創作に苦しむ人に馬鹿なことを考えるのはよせと忠告するためなのか。
突然の理不尽に見舞われてしまった被害者達に、あなた達が向き合ってきた創作が残したもので救われる人がいますよ、と魂に寄り添うためなのか。
なんなのか。
あの最期を迎えるために生み出された京本というキャラクターが不憫すぎるし、何か業のようなものを背負わされる藤野には同情してしまう。中盤まで主要人物二人が人間として丁寧に丁寧に描かれていたせいで余計にそんな気持ちになってしまう。つらい。
あなたが創作する理由は?
『ルックバック』は創作を楽しむ人、創作に苦しむ人に対して創作する理由を問いかけると同時に、答えのヒントを与えているように思える。私なりに感じたものをまとめてみた。ポエムみたいなってしまった。文章にするのは難しい。
なぜ描くのか?
楽しいから おもしろいから
伝えたいことがあるから ちやほやされたいから
笑わせたいから 励ましたいから
腹が立つから 悲しいから 苦しいから
意味も無いのに 役に立たないのに
自分が壊れてしまうかも知れないのに
誰かを傷つけるかも知れないのに
誰かを傷つけてしまったのに
それでもまたペンを握るのは、なぜ?
仕事だから? 自分には他に何もないから? それだけ?
描きたいことがあるから 描かずにはいられないから
読んでくれる人がいるから 応援してくれる人がいるから
楽しみにしている人がいるから
楽しんでくれた人がいたから
まとめ
こんな言い方をすると身も蓋も無い気もするが、本作に対しては「とにかく受け手の感情をグワングワンと振り回す展開にして、グワングワンと振り回されたら無条件に派手に絶賛する層にもてはやされた作品」という印象を持った。
ジャズドラムのめちゃくちゃな暴力的指導をする映画『セッション』とか、あんな感じで「すごいものを見た!」って思わせるならそれが一番手っ取り早いんじゃないかと思う。そう思わせることもなかなかできるものではないけども。
何かをモチーフにするならもっと丁寧に扱うか、あるいはわかりやすくハッキリと狙いが感じられる取り上げ方をしてくれる作品が自分は好きなのだとわかった。
でもこうしてなんなのなんなのって考えてるうちに、観てしばらくはあんなに嫌悪感と拒絶感があったのに、悪い作品じゃなかったなあという気がしてくるから不思議である。なにより、藤野と京本、こんなに創作に登場するの人間を好きになることって、そう滅多にあることではない。『ルックバック』を観たという体験に価値があったことは間違いない。
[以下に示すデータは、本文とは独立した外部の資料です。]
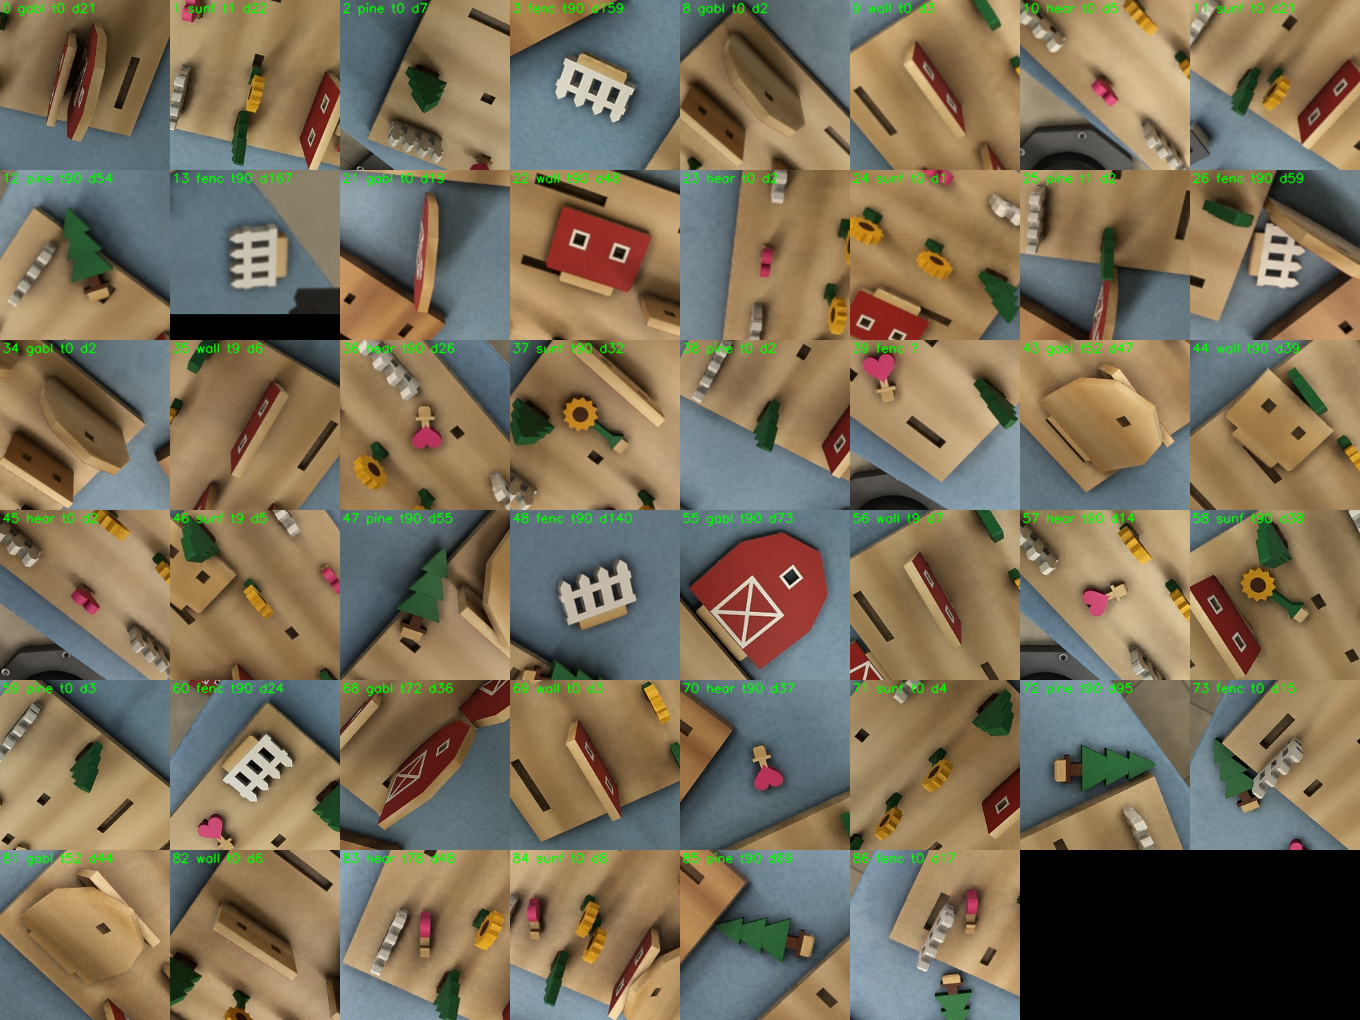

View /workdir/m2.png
本作は創作が持つ尊さと危うさを美しい映像と音楽で垣間見せてくれる。原作のファンも、原作を知らない人も濃密な58分を是非体験してほしい。
というわけでみなさん、話題作『ルックバック』、劇場で家族揃ってお楽しみなさい。また次回お会いしましょう。さよなら、さよなら、さよなら。